Since then, challenges have modified over the past yr. Initially, it was—how on the earth are we going to get again to work? How do you create a protected house for actors to be on set with out masks and never catch Covid? So earlier than the {industry} completed negotiating the return-to-work philosophy that we use now, we labored with Warner Bros to create a plan that allowed us to have the present again up and working in September. Then we transitioned from how can we get again to work to how can we keep at work. For us, it was a hybrid resolution of what’s was industry-wide testing and creatively taking pictures the season in chunks that included smaller teams of actors in order that if we had any optimistic take a look at outcomes, we might proceed filming with no lengthy shutdown.

It’s exhausting to imagine it’s a yr later, and we’re nonetheless working by concepts to movie safely throughout Covid. Even although many have relaxed loads of the protocols, movie manufacturing nonetheless stays vigilant.

We targeted quite a bit on the challenges that got here out of Covid, however among the issues we’ve modified may finally be for the great and long-lasting.

Covid has pressured productions to go paperless. Before the pandemic, the movie {industry}’s dependence on printed supplies was large, and actually, in a single day, we’ve gone to an nearly 100% digital footprint. Second, we’ve discovered that the writers’ room and post-production have actually proven to adapt nicely to working remotely, because of know-how advances and computerized editorial programs. Although I can’t think about that submit will keep totally distant, the efficiencies in time will likely be exhausting to desert. Also, what if we’ve gone from the thought of 12-plus-hour working days to working many days at simply 10.5 hours. I actually do hope that that is one thing we will proceed to do.

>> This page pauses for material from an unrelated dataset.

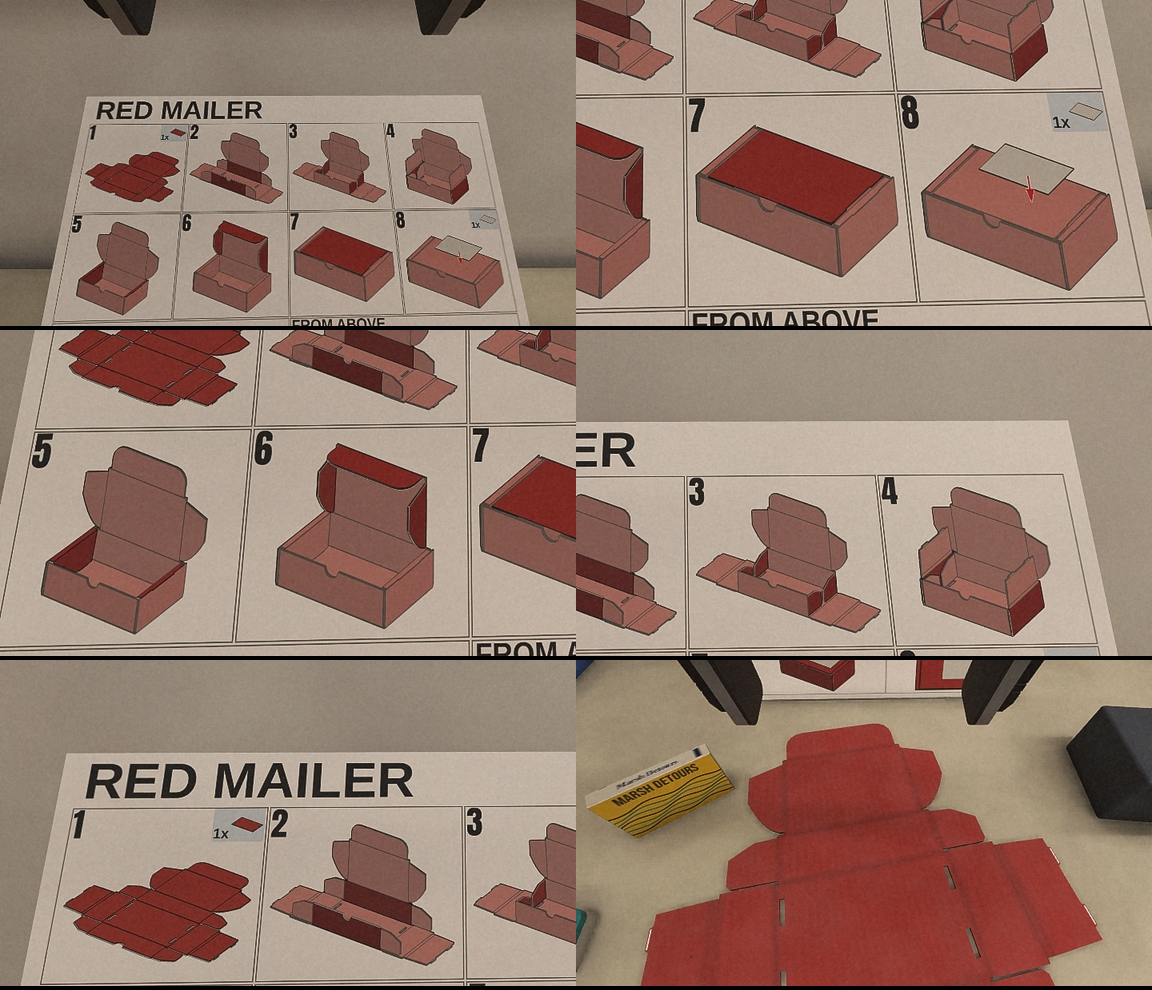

"Late Night With Seth Meyers"
“Late Night With Seth Meyers”
NBC

MIKE SHOEMAKER

Late Night with Seth Meyers showrunner and govt producer

On March 11, Seth Meyers joked to Nick Offerman that if a pandemic hit they might put their variations apart because the Devs and Parks and Recreation star was a visitor on Late Night‘s final present earlier than the NBC late-night present left the studio on account of Covid.

Starting again up remotely March 30, Meyers leaned into the studio wilderness with solely a fictional sea captain and a replica of The Thorn Birds for firm in his attic.

“All the trappings we’ve built up around these shows can be stripped away. No studio, no band, no audience laughs, no suit, no tie. All those things grew over the decades, but the only thing that matters is the host connecting with the viewer at home,” mentioned Shoemaker, the EP and showrunner.

Meyers continued to interview company over Zoom, his colleague Amber Ruffin and others guested on display screen and his “A Closer Look” segments began to seek out actual type earlier than the previous SNL man returned to the studio in September, the place he has since had numerous studio company together with his new author and pal John Mulaney speaking about ghosts.

Meyers has instructed Deadline that there have been some positives to the pandemic for him together with wrapping at house round 4:30 p.m. so he might see his youngsters extra, and Late Night additionally had the advantage of utilizing The Tonight Show as a guinea pig and take a look at case for its return to 30 Rock.

“I thought I knew how these shows worked but when I watched Seth switch his rhythm and morph from pausing for audience reaction to barreling through without stopping, I realized everything could change and it would still work. And maybe even thrive. Our shows this past year are some of my favorites ever,” Shoemaker mentioned.